Hawthorne growls at me, “I figured out most of that. Spectrum could fill in the blanks from what I knew,” he says to Roselle. “This doesn’t prove anything.”

I try again. “I went back to Stars—after Hawthorne became firstborn. Hammon was pregnant. Crow was going to kill her. Reykin saved us. He and Daltrey Leon got Hamm and Edge new identities as firstborns in the Fate of Seas.” I direct my gaze at Hawthorne. “Hammon said to tell you she misses you.”

Hawthorne swallows. His voice turns gravelly: “All things you could have made up, knowing what I already know.”

“In my world, Gilad is probably dead,” I say.

Hawthorne looks shocked.

“Census attacked our Bases the same night as I was taken from the Silver Halo, by Crow and his Black-Os. Only a few Trees survived, and Spectrum turned the rest of the Sword soldiers into mind-controlled monsters.
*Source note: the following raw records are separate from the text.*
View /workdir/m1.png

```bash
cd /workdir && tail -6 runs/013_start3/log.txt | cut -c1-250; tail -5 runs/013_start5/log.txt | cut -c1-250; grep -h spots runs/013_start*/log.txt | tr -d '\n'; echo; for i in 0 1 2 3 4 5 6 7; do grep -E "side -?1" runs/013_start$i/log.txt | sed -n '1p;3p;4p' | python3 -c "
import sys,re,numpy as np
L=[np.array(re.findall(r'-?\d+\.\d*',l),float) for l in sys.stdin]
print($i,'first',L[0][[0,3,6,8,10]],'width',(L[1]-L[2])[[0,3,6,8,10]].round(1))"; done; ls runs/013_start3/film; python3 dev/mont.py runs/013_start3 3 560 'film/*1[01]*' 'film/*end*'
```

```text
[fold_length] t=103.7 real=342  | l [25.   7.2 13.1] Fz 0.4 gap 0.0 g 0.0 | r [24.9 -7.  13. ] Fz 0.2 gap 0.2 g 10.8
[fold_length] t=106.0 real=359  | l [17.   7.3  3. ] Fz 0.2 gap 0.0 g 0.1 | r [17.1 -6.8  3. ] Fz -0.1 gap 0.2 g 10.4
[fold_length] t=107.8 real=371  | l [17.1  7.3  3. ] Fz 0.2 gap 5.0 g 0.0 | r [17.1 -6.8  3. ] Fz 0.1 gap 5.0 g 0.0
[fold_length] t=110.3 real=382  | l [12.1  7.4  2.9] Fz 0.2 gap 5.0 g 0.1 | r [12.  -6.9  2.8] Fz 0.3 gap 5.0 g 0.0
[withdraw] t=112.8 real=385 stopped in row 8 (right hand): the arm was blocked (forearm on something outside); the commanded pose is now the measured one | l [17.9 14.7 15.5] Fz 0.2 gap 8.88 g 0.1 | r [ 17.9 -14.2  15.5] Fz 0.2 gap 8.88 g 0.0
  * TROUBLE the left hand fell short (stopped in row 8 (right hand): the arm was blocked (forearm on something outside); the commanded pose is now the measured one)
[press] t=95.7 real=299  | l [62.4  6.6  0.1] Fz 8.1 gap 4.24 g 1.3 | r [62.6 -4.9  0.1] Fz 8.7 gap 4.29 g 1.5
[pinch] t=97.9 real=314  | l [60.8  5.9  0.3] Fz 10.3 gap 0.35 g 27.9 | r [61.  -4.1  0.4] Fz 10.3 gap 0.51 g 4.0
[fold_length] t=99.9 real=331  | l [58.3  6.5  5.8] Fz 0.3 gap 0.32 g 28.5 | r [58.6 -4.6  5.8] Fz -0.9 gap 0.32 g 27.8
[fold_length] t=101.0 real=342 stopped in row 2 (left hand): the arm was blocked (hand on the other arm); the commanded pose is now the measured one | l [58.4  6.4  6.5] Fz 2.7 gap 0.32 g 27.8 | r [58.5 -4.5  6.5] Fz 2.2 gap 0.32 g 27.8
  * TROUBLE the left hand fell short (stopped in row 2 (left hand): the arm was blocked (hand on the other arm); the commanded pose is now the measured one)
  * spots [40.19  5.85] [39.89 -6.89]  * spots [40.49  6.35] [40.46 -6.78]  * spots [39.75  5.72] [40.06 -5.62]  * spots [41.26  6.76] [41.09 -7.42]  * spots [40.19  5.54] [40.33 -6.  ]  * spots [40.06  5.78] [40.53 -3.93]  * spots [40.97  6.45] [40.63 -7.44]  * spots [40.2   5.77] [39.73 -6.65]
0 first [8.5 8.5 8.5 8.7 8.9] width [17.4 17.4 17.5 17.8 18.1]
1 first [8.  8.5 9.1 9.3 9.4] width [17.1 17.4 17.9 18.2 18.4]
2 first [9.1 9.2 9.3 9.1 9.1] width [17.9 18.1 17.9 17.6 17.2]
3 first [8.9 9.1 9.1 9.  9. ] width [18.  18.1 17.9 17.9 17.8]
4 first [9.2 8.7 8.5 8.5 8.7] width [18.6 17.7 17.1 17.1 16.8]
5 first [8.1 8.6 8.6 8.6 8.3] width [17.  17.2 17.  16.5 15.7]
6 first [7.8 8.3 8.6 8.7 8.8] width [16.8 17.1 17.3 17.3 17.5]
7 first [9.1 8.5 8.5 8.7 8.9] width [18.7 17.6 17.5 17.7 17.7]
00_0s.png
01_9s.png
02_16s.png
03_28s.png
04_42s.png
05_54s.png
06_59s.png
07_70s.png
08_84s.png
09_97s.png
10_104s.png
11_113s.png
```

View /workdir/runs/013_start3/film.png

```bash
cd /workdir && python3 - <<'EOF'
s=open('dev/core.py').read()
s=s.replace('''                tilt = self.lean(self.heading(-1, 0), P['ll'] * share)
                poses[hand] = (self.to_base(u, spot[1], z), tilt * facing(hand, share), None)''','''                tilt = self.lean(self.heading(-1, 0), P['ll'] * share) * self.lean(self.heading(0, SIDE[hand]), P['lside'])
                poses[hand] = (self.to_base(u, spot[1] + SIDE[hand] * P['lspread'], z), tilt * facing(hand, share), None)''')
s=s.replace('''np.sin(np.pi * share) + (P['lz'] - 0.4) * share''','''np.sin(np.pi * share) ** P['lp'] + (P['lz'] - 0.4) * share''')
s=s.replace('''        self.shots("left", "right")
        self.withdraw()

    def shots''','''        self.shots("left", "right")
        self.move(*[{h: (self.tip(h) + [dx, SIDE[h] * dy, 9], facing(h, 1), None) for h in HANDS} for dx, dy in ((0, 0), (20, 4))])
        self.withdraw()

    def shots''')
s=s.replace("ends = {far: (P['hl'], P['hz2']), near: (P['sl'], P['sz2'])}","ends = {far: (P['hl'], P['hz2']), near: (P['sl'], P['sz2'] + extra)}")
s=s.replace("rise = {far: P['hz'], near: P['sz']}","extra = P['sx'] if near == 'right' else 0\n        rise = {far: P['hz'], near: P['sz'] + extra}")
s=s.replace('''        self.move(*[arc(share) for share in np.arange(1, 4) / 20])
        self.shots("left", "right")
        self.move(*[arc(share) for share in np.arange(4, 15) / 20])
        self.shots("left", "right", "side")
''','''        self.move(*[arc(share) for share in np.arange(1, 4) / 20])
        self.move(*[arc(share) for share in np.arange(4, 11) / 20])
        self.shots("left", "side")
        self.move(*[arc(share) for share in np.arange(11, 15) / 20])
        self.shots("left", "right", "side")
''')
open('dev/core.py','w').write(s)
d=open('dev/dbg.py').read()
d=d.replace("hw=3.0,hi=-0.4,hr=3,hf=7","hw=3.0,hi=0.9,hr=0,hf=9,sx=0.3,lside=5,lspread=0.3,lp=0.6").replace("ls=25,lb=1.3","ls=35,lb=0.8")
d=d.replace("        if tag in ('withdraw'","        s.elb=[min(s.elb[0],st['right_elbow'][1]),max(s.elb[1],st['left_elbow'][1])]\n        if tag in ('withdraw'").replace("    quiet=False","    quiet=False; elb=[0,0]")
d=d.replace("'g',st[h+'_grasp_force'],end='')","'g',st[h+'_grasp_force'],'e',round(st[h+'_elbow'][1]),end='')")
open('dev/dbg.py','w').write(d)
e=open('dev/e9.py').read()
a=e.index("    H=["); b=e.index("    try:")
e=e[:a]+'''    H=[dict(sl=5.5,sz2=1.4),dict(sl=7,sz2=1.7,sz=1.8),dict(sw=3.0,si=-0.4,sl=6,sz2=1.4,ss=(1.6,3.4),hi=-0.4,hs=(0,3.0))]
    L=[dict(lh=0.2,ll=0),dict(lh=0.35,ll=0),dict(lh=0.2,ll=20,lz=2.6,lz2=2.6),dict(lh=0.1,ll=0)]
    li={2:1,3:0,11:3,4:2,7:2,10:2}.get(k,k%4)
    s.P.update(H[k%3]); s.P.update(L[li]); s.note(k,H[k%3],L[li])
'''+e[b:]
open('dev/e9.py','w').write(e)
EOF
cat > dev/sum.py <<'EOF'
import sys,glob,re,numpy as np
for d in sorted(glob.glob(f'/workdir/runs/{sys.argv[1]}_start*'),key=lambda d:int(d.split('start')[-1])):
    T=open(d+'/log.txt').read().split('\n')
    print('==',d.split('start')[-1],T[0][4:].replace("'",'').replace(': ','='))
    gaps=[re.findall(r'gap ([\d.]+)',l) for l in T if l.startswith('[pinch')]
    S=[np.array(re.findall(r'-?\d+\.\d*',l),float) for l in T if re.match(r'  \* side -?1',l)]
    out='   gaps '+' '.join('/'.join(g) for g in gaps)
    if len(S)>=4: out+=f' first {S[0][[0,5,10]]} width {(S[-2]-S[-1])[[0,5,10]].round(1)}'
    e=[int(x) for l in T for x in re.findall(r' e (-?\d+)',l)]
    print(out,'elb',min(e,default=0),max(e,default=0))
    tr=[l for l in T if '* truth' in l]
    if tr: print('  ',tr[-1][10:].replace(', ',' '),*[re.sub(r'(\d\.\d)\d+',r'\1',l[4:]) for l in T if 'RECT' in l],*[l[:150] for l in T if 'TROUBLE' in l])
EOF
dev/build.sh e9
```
Gilad probably never had a chance.”

Hawthorne shakes his head. “We’ve been to the Stone Forest Base—doing recon. They’re filled with Crow’s Black-Os.”

“Not in my world—in my world they’re graveyards.”

Hawthorne’s face pales.

“I believe you,” Roselle says, stepping closer to me. “Whatever’s in my head—the implant—it doesn’t work. It’s dead or something. When I woke up, Ransom told me my implant isn’t a VPMD—that it isn’t normal. He said it’s organic material, but it’s dormant in this world. He said it couldn’t survive here. We had a conversation. It was so brief—and I was confused—and then he was gone. That was a while ago. How long have I been in here? When did Ransom upgrade me to ‘ghost status’ in this world?”

“Ghost status?” I ask.

“We call it that,” Hawthorne replies, “because we feel like ghosts here.”

“Have I been here years?” Roselle asks. “It feels like years.”

“It’s only been a handful of months,” I reply.

“After I woke up in the Sword Palace, the box, I found I was no longer a prisoner of it,” my alternate says. “Ransom kept telling me, ‘Free them all,’ before he left. When he was gone, so was Crow. I searched for Hawthorne first. It took a while, but I found him in the morgue. He wasn’t dead. He was just lying there with his eyes open—but vacant. When I touched him, he awakened.”

“What happened to her?” Hawthorne asks me. “How could she do that? I was part of the collective, until she touched me.”

I meet his eyes. “Roselle and I diverged. I woke up from Spectrum’s control in our origin world, but Spectrum had made a copy of me.” I gesture toward Roselle. “Ransom came back here looking for the copy of me. He upgraded her. Then he erased the Spectrum copy of himself. He only exists in the other world now.”